I’ve reprinted over the fold.

Prospects for global energy markets have been reshaped by two recent pieces of news, one of which helps to explain the other. 
The first  is a report from the International Monetary Fund (IMF), estimating that global fossil fuel use is subsidised to the tune of $5.3 trillion a year (6.5 percent of global GDP). nThe second is the continuing decline in coal production and use in China, which began in 2014. 

To understand the link between the two, it is necessary to look at the way the IMF obtained its estimate.  In part, the estimate refers to subsidies in the traditional sense of the term: for example, policies that provide cheap cooking fuel to urban consumers in many developing countries. However, the majority of the estimated subsidy arises from a comparison between the actual price of fossil fuels and the price that would prevail if fossil fuel users were charged the full costs associated with fossil fuel use, including the costs of pollution, as well as being subject to general sales taxes like the GST.

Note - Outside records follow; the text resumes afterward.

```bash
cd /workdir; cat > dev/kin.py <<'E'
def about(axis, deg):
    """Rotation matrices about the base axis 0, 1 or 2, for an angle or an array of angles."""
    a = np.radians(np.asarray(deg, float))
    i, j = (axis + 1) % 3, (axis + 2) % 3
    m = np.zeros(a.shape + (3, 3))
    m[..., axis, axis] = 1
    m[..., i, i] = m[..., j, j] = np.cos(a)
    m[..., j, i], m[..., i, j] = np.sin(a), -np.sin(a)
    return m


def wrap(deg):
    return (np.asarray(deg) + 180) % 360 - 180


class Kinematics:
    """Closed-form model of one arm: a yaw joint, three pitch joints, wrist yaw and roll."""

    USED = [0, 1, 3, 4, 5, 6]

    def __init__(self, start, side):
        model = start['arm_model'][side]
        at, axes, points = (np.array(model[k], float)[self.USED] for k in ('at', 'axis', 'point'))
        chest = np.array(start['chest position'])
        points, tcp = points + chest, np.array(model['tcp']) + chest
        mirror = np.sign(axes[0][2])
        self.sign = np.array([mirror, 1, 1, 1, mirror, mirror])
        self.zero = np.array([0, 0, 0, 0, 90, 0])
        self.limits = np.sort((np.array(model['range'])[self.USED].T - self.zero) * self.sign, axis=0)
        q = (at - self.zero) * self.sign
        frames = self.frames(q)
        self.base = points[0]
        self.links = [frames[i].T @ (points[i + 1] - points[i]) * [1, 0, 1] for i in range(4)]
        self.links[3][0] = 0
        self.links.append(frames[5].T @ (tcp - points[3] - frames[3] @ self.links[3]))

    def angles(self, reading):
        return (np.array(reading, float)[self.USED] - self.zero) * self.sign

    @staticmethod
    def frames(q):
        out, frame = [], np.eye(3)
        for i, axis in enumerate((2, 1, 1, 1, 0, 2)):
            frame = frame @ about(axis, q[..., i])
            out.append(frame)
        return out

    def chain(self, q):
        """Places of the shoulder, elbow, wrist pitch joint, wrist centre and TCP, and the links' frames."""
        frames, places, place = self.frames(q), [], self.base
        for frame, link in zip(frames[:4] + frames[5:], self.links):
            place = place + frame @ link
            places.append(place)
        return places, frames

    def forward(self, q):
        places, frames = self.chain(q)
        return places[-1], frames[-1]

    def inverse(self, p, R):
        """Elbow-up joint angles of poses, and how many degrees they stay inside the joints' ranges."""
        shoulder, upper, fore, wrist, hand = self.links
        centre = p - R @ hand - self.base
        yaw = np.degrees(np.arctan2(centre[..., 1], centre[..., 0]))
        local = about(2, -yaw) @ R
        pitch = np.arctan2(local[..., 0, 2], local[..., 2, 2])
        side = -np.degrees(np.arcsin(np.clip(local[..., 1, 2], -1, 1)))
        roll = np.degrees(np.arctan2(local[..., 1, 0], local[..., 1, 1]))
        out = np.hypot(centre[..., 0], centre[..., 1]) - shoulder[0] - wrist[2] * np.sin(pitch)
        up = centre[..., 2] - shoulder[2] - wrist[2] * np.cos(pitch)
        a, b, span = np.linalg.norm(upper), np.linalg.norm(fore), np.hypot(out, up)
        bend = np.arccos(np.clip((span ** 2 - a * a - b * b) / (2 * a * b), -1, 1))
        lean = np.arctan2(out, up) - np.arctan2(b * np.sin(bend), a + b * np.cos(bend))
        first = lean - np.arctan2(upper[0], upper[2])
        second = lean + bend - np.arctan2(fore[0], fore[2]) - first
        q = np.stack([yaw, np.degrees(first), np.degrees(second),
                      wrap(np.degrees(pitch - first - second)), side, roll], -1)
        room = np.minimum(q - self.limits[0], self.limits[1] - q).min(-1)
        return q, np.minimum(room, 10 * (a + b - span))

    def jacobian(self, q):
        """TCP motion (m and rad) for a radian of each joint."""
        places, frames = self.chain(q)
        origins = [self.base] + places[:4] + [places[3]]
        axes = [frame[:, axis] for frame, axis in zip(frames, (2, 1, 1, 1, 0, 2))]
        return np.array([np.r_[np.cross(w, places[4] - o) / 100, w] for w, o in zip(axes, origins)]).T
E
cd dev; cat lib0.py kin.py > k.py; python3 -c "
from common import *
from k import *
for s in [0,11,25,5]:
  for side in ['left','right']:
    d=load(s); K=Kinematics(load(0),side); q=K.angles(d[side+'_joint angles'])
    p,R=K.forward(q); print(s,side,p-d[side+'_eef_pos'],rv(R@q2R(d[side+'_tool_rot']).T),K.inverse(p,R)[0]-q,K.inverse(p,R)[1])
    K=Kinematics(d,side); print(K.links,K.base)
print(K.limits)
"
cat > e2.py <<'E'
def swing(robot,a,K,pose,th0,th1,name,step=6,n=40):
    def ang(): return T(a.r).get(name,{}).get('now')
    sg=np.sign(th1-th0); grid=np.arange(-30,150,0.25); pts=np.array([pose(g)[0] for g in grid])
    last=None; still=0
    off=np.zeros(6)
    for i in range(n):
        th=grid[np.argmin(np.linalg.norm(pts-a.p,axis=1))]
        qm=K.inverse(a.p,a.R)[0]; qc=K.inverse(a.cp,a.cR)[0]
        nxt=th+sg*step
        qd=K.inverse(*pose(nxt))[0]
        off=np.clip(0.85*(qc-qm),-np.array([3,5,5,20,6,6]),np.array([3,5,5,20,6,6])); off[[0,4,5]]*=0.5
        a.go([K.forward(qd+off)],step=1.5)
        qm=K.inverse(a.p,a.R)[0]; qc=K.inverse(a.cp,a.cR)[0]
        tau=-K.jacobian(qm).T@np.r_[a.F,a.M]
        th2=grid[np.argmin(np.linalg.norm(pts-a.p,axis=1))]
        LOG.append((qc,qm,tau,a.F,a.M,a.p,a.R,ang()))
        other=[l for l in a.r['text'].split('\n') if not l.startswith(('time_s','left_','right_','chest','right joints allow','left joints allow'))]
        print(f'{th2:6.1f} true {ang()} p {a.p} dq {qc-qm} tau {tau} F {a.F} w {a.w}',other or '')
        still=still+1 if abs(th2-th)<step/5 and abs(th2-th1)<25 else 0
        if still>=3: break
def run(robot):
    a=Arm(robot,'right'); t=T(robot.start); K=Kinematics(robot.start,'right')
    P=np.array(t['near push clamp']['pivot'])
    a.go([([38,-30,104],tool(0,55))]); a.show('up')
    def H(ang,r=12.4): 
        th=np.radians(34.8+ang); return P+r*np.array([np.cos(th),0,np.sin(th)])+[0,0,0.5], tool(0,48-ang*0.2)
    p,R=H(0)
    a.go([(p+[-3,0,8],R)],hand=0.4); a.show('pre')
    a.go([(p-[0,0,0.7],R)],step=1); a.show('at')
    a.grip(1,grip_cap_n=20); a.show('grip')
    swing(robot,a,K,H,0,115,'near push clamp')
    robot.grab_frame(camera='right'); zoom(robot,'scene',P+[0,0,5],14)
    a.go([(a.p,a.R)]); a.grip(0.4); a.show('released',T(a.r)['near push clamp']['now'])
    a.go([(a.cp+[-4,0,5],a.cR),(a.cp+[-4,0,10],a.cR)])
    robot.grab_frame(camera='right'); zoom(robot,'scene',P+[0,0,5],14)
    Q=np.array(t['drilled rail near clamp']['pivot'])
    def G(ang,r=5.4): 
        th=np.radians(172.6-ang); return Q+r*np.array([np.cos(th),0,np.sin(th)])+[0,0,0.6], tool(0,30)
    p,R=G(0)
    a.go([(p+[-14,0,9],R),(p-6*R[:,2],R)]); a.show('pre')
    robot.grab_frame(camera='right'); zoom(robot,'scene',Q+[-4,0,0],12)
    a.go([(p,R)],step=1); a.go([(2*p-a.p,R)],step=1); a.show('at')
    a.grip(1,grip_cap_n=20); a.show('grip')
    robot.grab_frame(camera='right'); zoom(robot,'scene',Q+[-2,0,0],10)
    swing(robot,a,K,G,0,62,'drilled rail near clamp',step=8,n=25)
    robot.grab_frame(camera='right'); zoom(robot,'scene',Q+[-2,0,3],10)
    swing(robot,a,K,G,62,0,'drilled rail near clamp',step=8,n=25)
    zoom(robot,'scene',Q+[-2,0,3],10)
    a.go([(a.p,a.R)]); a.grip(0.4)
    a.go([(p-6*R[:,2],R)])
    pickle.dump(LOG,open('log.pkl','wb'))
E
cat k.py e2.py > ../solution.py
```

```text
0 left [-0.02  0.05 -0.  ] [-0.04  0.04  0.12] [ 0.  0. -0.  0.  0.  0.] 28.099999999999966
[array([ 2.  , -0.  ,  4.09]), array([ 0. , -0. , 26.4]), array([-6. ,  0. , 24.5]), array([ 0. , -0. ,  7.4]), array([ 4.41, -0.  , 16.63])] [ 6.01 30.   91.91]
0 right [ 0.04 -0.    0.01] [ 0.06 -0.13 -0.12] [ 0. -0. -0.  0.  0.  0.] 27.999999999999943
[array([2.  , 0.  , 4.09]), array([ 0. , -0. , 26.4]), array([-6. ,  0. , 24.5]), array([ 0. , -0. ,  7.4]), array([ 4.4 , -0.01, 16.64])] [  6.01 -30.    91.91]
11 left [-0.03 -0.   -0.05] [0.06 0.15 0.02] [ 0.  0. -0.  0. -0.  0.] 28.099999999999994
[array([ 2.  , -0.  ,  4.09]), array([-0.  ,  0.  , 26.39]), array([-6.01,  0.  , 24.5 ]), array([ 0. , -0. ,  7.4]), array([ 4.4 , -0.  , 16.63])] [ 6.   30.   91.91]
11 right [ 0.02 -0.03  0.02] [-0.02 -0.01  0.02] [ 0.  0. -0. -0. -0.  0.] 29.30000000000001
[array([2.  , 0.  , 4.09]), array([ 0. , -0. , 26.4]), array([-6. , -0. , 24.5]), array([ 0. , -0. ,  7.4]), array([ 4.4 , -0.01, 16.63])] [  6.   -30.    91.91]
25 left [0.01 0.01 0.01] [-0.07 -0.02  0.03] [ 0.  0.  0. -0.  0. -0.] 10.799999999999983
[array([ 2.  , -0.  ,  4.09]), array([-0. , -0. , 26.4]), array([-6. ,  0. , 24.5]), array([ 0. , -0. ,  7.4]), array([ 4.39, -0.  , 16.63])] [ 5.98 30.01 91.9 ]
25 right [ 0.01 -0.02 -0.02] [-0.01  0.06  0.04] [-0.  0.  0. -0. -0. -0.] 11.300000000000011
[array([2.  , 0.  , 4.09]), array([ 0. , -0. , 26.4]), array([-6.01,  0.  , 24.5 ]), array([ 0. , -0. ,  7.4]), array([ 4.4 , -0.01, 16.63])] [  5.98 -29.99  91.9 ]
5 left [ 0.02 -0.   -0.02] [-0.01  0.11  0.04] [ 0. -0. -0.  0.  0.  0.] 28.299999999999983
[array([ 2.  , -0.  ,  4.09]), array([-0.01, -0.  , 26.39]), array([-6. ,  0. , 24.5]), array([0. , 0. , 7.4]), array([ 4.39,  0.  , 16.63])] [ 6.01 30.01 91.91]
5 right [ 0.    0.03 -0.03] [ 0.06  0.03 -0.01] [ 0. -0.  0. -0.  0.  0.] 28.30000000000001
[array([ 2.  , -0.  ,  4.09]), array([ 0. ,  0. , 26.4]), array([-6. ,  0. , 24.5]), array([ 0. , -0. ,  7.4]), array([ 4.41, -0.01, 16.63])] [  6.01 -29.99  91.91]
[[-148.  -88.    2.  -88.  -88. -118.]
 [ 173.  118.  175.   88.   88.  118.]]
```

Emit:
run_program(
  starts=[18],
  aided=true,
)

Given this starting point, the IMF identifies four main forms of subsidy:
*  Traditional or ‘pre-tax’ subsidies, that is, publicly financed payments to producers or consumers of fossil fuels which lead to a gap between the cost of production and the market price
*   Subsidies to motorists arising when revenue from fuel taxes is less than the economic cost of providing (toll-free) road networks
*  The failure to tax appropriately the costs of ‘local’ air pollution, such as smog generated by cars and particulate air pollution from burning coal
*  The failure to tax appropriately the global climatic costs arising from carbon dioxide emissions

Of these subsidies, the costs of the first three are borne by the people of the country concerned, either as imposts on government budgets or in the form of adverse health effects from pollution, while the fourth cost is global. So, in a purely domestic political calculus, the first three kinds of cost must be weighed against the political benefits arising from cheaper fuel.

The striking finding of the IMF, echoing previous work by economists such as Muller, Robert Mendelsohn, and Nordhaus for the United States, is that the third category of costs, smog and particulates, is easily the largest. Within this category,  the biggest cost is due to particulate emissions from coal.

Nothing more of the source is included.